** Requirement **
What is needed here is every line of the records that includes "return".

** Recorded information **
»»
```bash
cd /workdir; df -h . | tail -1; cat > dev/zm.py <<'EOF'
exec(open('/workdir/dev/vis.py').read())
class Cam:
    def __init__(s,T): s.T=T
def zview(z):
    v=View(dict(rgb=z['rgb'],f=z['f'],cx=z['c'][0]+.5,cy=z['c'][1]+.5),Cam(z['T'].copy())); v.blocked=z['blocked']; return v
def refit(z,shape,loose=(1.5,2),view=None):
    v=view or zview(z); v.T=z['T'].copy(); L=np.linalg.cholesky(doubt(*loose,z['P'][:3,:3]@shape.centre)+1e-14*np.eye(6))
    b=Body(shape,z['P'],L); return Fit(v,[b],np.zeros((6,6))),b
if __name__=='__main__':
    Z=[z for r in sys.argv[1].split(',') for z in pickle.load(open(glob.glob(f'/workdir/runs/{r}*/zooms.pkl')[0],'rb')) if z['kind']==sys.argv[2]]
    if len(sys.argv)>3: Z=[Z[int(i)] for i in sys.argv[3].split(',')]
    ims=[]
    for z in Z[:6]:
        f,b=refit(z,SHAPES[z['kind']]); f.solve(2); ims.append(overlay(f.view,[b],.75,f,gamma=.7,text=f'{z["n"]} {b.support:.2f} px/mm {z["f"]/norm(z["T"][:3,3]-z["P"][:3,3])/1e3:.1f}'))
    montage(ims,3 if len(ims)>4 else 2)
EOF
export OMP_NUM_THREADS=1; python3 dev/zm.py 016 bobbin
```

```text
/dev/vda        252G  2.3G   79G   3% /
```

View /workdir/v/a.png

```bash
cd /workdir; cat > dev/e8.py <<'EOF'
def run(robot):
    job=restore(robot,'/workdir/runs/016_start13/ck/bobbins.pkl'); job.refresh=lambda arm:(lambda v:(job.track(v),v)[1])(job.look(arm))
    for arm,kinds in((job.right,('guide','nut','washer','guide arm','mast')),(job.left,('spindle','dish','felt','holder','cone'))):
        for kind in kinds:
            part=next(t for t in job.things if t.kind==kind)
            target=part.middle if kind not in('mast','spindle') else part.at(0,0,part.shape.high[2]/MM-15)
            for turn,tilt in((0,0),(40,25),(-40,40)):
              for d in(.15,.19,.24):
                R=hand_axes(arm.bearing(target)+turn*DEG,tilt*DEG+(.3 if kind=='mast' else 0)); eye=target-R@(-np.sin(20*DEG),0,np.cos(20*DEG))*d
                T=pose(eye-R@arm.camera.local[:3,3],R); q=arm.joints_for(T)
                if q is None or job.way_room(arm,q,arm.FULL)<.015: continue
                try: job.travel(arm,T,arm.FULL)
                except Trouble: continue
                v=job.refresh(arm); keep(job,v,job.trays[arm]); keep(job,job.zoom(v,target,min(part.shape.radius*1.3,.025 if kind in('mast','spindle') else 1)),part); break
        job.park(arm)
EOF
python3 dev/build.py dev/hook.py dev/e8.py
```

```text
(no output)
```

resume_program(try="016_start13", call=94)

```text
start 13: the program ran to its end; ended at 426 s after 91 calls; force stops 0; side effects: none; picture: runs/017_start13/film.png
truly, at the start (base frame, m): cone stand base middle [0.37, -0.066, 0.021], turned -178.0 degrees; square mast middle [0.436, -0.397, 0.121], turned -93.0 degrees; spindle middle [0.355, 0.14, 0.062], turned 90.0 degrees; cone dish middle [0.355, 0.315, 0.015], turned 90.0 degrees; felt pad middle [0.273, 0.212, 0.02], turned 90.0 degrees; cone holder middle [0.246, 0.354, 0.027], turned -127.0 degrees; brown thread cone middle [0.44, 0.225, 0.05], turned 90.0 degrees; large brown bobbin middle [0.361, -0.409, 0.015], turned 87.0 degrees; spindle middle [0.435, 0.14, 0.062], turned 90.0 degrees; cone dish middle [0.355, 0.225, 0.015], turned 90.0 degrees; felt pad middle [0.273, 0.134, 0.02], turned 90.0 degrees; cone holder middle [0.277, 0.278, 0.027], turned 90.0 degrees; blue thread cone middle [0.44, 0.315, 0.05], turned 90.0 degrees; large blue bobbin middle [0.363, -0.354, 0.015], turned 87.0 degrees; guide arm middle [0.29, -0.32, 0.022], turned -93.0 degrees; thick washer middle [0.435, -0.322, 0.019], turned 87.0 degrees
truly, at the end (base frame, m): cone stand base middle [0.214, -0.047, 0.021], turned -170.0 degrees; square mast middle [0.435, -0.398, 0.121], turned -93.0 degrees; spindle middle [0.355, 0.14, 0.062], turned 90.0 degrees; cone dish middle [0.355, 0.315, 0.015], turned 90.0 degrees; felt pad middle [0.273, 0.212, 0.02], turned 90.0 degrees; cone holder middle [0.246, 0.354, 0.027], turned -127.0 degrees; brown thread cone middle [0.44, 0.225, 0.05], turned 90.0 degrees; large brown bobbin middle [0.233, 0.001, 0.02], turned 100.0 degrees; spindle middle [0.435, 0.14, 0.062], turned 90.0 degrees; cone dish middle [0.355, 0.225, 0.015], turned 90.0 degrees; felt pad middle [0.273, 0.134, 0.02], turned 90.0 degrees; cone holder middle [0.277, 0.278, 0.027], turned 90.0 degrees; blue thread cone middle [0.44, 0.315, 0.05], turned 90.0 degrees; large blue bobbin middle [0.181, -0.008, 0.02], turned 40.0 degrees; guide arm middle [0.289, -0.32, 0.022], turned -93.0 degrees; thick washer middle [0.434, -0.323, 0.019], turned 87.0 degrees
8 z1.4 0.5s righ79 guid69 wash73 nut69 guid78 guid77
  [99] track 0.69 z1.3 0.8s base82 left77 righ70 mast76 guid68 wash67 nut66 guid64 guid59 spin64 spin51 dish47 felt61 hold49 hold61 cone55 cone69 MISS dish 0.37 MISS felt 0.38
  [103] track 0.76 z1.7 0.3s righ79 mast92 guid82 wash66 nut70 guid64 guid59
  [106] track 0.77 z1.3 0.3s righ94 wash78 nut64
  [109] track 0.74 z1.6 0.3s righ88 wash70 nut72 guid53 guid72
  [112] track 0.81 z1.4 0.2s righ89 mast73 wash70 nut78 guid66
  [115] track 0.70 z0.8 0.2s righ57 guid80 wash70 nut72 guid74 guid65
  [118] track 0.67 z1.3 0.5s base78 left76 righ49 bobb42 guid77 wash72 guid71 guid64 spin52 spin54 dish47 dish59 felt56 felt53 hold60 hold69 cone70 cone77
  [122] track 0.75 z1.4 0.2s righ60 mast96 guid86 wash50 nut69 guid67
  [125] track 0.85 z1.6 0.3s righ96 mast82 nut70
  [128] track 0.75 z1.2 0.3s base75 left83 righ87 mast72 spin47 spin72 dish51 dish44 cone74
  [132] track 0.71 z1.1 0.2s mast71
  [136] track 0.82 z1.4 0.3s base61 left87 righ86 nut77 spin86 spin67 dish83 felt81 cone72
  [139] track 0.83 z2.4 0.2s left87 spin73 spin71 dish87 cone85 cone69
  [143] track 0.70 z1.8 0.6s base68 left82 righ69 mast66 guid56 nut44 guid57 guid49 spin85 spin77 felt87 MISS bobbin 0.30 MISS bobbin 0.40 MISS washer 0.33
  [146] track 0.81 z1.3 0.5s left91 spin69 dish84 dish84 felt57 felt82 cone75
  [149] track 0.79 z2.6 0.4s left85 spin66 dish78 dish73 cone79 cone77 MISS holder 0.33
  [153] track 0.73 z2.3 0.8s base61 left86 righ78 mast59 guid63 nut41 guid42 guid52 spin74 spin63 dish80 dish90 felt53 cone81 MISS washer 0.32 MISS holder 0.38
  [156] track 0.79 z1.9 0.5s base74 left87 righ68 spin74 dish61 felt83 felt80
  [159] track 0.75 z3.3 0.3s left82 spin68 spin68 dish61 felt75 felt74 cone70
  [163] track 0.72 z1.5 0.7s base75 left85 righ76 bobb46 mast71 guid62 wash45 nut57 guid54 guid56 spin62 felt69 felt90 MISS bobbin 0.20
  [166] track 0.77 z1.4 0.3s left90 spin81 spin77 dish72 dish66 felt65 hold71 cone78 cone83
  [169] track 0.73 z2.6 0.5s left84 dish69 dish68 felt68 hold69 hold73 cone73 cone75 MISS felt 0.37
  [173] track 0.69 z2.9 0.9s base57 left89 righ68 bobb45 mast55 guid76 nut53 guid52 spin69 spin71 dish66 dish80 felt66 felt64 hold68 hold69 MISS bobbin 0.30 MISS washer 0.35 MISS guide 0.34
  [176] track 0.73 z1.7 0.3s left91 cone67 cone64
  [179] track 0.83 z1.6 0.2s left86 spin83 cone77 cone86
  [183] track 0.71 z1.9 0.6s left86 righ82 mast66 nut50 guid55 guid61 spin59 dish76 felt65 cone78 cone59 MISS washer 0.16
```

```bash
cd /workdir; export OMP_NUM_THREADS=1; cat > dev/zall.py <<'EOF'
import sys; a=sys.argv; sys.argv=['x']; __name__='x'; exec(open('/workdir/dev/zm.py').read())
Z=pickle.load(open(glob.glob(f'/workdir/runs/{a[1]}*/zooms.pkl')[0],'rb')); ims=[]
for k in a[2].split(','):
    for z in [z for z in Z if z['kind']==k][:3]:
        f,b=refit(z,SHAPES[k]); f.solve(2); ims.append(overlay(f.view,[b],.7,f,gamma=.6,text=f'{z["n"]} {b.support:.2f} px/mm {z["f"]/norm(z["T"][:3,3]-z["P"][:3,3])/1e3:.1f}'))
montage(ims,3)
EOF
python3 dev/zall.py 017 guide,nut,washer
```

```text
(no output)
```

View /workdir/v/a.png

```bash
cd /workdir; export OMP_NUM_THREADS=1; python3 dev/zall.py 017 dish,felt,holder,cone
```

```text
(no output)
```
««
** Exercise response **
    v=View(dict(rgb=z['rgb'],f=z['f'],cx=z['c'][0]+.5,cy=z['c'][1]+.5),Cam(z['T'].copy())); v.blocked=z['blocked']; return v
    b=Body(shape,z['P'],L); return Fit(v,[b],np.zeros((6,6))),b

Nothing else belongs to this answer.